This event is hosted by the Department of Biostatistics.
Abstract: Osteoporosis represents the most prevalent metabolic bone disease, characterized by reduced bone mineral density (BMD) and increased susceptibility to low trauma fractures. Although the gut microbiome has been reported to play a role in bone metabolic processes, the individual species and underlying functional mechanisms have not yet been characterized. For the first time, to our knowledge, we conducted integrative analyses in a large cohort of peri- and early post-menopausal Chinese women with shotgun metagenomic sequencing and untargeted serum metabolomics profiles to identify the interactions between these biological factors which may be relevant for osteoporosis susceptibility.

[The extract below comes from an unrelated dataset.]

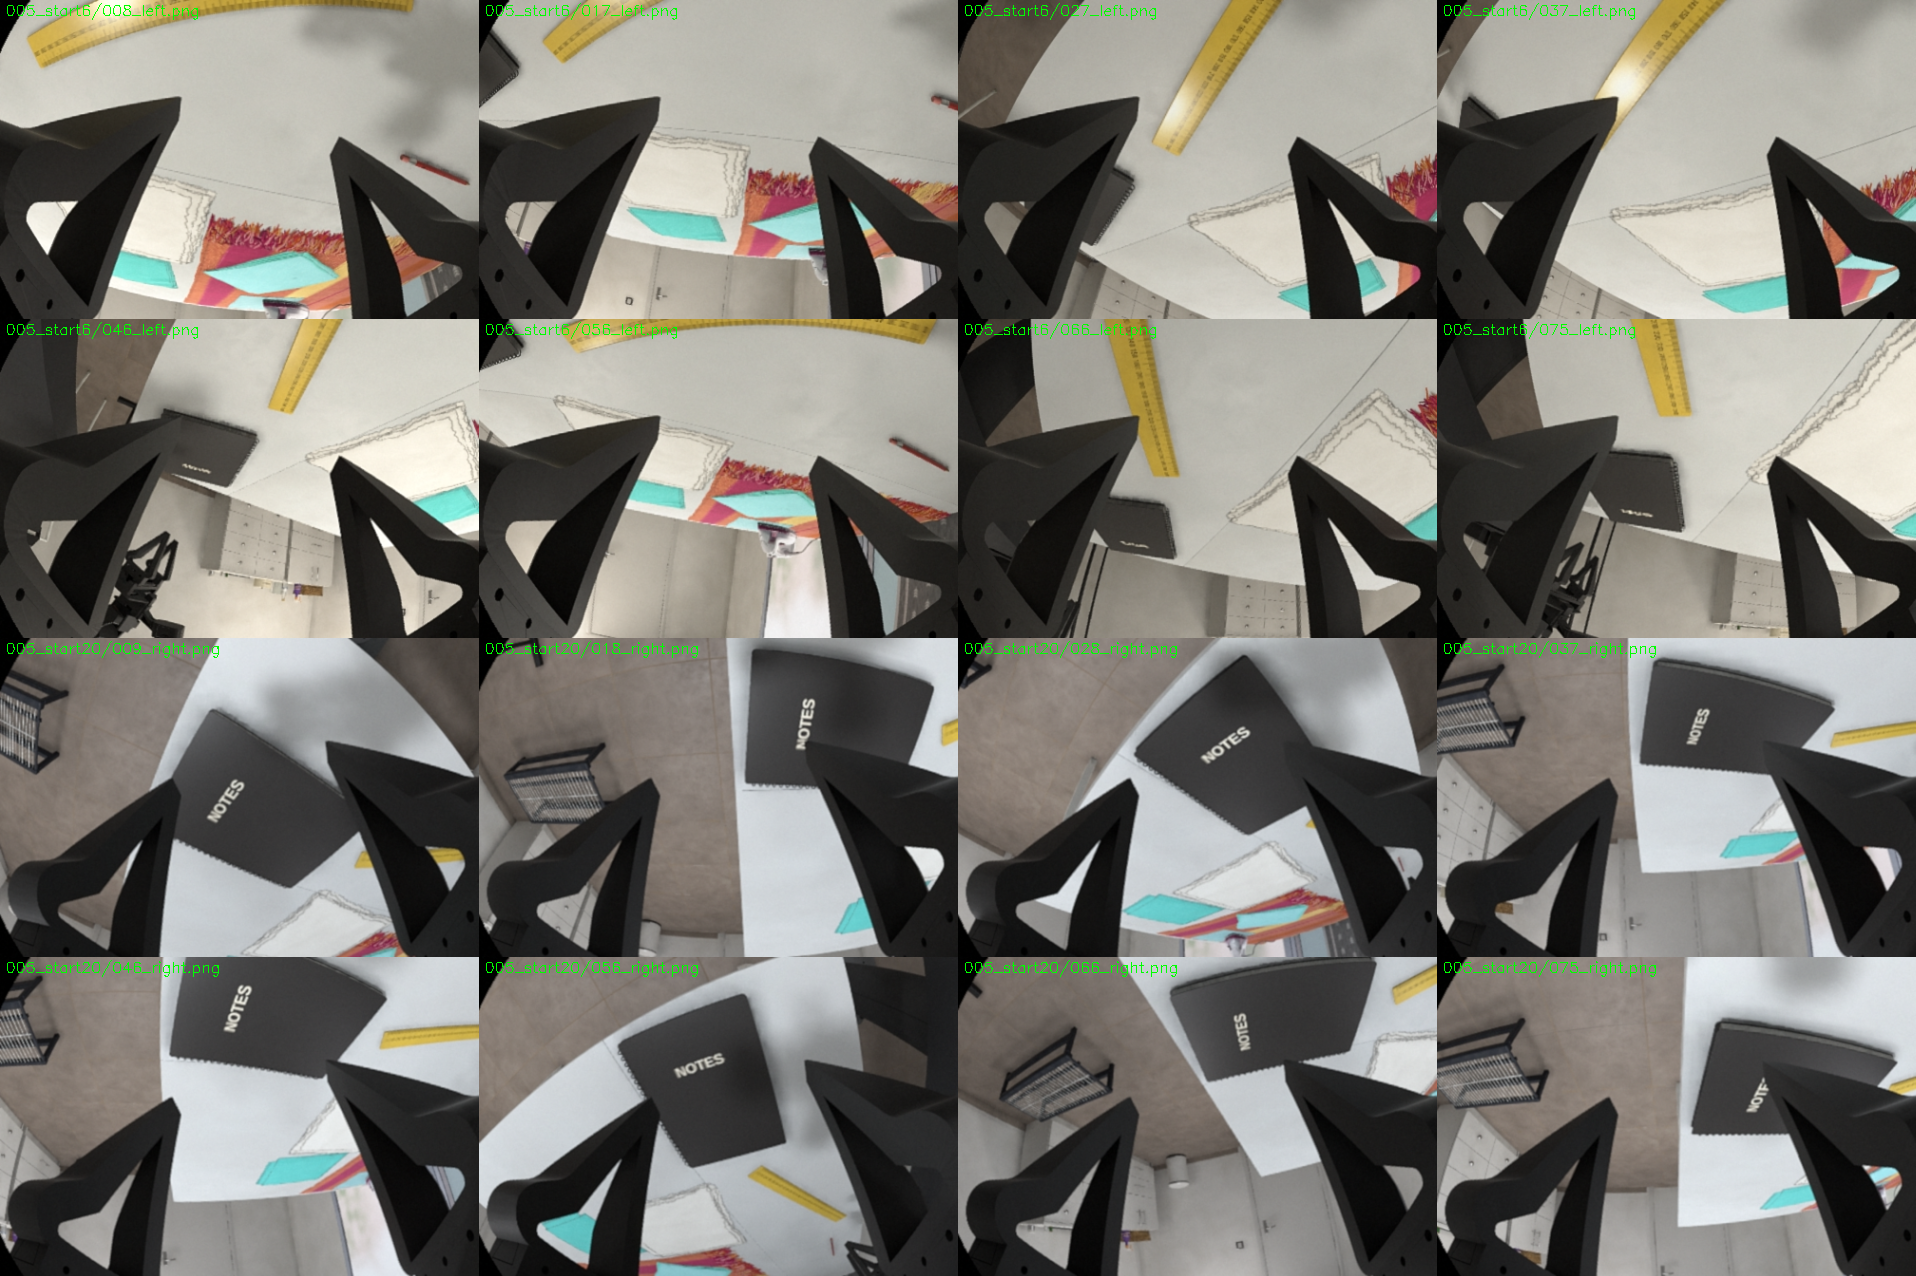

The novel systematic multi-omics analysis was divided into three main parts including single omics association analyses, exploration of the global inter-omics relationship, and integrative network analyses with respect to BMD. A supervised sparse canonical correlation analysis model was applied to select the features that are correlated across the paired microbiome and metabolite profiles with importance for the phenotype, and Bayesian network analysis was conducted to assess potential inter-omics causal relationships. Whole genome sequencing data from the same study subjects was then used to perform Mendelian randomization analyses to provide further support for the potential causal connections. In particular, we proposed a possible causal pathway for BMD regulation involving the bacteria species Lactobacillus delbrueckii and the gut metabolite 3-Phenylpropanoic acid, a phenolic acid compound produced by the microbial catabolism of dietary flavonoids. The findings reveal important insights into the pathophysiological mechanisms of osteoporosis and propose novel biomarkers/therapeutic targets for the treatment/prevention of disease.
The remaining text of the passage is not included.